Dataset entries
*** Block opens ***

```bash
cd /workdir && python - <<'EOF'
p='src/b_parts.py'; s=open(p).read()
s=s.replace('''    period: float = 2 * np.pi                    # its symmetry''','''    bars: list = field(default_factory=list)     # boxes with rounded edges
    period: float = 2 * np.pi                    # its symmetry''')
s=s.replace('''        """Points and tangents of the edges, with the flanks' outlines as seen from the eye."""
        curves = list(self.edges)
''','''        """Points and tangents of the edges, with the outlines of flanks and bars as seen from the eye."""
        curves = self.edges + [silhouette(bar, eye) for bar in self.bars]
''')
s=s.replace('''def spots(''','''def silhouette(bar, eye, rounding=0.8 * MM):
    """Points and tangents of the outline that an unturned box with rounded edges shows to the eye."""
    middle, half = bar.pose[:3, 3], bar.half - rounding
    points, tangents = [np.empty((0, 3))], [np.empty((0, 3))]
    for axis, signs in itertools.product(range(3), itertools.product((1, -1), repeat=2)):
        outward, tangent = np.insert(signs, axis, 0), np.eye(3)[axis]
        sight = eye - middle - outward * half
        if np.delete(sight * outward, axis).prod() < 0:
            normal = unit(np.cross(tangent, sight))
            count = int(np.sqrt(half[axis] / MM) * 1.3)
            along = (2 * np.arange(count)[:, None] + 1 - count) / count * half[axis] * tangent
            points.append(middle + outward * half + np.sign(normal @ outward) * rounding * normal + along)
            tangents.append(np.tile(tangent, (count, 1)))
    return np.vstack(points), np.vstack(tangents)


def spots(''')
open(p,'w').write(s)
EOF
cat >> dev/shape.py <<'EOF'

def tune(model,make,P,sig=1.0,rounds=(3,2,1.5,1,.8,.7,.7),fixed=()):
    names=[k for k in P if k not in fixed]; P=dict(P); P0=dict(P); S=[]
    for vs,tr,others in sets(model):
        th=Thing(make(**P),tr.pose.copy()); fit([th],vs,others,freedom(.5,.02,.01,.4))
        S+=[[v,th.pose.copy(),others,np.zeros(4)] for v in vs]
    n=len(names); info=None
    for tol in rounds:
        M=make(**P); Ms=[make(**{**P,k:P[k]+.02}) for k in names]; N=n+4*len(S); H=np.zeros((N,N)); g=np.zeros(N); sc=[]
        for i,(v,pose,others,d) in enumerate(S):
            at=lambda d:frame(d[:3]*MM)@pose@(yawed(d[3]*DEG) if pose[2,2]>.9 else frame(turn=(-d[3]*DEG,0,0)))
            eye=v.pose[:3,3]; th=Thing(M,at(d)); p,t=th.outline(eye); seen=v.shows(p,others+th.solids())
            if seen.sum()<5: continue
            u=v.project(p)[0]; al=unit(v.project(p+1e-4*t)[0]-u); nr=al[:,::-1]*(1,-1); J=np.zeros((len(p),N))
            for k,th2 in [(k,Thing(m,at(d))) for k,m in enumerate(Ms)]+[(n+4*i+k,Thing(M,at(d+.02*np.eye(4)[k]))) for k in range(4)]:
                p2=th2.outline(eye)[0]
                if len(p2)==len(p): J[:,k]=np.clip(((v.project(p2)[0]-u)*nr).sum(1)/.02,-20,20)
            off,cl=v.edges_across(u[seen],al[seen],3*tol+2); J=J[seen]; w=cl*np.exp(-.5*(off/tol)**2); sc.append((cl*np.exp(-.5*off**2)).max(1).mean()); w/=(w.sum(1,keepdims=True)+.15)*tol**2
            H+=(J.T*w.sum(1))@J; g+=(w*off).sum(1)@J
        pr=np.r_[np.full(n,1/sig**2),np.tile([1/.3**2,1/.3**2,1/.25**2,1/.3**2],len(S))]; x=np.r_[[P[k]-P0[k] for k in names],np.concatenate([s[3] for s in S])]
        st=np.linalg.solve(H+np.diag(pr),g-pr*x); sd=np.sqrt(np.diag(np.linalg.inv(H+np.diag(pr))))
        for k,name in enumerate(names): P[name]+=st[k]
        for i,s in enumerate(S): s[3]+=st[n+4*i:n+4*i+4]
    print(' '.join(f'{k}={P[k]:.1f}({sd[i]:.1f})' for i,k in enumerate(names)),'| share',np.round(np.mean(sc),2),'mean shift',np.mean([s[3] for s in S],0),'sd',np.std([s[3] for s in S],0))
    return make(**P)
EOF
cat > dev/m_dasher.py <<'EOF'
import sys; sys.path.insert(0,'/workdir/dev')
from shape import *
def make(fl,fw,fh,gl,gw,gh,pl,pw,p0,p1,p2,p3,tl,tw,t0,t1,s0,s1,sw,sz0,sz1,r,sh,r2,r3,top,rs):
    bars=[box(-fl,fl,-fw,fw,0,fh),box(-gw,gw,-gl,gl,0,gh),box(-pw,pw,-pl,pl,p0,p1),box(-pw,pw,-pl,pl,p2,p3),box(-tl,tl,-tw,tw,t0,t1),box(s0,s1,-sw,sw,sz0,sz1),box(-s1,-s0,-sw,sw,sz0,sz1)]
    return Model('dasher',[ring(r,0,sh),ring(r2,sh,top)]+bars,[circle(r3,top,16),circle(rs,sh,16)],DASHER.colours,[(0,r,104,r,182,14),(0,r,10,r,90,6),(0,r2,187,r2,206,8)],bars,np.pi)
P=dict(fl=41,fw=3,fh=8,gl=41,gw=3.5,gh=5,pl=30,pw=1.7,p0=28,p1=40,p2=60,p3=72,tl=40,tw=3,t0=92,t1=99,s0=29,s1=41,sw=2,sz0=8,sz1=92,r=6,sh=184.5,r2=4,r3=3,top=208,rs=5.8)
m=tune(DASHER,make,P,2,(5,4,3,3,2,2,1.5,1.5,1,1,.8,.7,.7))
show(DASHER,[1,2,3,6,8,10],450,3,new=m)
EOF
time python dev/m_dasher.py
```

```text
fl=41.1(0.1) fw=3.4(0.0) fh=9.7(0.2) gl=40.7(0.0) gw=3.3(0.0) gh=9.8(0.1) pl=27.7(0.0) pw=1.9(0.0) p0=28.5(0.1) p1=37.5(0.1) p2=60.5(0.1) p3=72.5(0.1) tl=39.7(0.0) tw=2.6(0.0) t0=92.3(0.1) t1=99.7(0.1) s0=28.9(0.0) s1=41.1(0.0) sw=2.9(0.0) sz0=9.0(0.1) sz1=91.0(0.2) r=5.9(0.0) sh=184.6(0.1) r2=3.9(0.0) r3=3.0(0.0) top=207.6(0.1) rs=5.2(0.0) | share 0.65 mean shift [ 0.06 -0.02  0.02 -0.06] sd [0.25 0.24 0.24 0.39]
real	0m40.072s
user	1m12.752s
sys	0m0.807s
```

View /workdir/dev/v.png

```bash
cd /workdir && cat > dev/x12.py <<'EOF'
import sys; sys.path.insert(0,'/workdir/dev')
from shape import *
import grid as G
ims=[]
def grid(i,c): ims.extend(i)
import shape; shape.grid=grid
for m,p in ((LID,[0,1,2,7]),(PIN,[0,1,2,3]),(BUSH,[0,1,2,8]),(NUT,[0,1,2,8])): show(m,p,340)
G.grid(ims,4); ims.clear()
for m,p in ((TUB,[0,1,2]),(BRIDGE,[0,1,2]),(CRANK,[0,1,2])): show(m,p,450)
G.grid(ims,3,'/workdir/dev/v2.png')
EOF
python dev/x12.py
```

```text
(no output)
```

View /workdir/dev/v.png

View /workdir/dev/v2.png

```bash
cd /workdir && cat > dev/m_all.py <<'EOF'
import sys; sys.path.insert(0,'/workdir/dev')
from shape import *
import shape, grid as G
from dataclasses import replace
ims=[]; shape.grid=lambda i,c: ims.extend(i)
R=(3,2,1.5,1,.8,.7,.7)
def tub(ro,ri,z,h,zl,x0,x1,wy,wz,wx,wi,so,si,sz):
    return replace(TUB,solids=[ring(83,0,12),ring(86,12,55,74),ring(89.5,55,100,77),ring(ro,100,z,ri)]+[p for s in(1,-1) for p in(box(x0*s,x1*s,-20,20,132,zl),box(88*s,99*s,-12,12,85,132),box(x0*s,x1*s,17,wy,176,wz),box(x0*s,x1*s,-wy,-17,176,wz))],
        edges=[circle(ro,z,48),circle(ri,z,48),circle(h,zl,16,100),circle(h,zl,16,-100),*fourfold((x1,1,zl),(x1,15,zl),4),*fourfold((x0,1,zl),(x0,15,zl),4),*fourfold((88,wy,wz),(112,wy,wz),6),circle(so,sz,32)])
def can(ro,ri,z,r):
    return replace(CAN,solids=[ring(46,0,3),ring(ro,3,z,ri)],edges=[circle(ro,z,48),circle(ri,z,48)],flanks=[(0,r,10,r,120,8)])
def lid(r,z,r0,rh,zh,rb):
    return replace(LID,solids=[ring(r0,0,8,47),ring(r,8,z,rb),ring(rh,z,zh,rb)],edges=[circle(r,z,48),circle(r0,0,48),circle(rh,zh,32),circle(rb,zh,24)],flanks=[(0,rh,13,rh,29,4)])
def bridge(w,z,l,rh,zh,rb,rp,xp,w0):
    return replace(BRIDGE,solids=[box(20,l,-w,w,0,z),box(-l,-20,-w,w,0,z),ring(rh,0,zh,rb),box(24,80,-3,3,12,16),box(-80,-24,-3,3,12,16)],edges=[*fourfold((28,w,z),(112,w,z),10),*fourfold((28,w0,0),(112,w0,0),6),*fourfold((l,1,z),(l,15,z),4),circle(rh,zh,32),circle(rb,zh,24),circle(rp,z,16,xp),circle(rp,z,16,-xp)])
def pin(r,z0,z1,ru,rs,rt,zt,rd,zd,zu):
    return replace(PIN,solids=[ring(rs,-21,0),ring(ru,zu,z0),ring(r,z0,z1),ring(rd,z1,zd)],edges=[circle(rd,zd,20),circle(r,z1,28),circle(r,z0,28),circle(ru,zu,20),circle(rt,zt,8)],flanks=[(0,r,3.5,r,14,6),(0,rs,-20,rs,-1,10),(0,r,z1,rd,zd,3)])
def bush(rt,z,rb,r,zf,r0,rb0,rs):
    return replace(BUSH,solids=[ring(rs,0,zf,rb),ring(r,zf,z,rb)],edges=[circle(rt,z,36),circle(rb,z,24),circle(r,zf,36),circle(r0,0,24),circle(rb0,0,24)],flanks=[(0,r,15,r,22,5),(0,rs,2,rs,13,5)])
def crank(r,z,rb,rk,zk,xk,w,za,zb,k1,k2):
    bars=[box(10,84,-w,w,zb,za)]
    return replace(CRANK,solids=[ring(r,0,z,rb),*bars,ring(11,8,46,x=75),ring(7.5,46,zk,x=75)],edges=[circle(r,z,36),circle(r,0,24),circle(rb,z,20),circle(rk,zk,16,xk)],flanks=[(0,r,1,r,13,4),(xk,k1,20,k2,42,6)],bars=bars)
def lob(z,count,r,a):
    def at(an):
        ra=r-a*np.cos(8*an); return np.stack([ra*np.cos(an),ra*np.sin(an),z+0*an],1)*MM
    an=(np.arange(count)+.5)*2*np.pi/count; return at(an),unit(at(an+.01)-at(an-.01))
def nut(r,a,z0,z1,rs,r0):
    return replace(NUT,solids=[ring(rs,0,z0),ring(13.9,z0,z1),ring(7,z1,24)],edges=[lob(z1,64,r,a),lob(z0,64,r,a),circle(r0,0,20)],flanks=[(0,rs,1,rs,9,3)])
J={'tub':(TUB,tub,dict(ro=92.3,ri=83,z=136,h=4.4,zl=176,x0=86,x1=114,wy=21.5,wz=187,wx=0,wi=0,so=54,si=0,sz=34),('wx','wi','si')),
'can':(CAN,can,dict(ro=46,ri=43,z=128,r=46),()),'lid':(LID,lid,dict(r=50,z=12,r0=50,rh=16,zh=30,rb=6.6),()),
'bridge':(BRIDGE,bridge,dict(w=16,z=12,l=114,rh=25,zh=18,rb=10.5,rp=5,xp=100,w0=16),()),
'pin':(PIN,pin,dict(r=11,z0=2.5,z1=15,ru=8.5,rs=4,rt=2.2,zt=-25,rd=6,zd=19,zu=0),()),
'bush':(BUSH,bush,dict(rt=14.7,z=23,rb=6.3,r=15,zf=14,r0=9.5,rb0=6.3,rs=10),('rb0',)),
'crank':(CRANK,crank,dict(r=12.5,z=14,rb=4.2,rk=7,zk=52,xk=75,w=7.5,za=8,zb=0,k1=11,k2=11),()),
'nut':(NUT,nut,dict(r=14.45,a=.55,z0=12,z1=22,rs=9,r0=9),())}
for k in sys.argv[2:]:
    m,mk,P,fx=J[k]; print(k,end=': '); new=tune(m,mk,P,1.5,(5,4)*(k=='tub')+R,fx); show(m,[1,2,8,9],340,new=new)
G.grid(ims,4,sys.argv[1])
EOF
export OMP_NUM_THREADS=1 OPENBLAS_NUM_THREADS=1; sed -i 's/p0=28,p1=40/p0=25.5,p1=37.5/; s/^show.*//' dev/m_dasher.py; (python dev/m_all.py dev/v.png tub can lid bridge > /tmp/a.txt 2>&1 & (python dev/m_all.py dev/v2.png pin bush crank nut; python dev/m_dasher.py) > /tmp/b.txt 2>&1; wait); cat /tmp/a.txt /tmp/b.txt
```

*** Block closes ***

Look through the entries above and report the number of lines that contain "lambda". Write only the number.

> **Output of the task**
2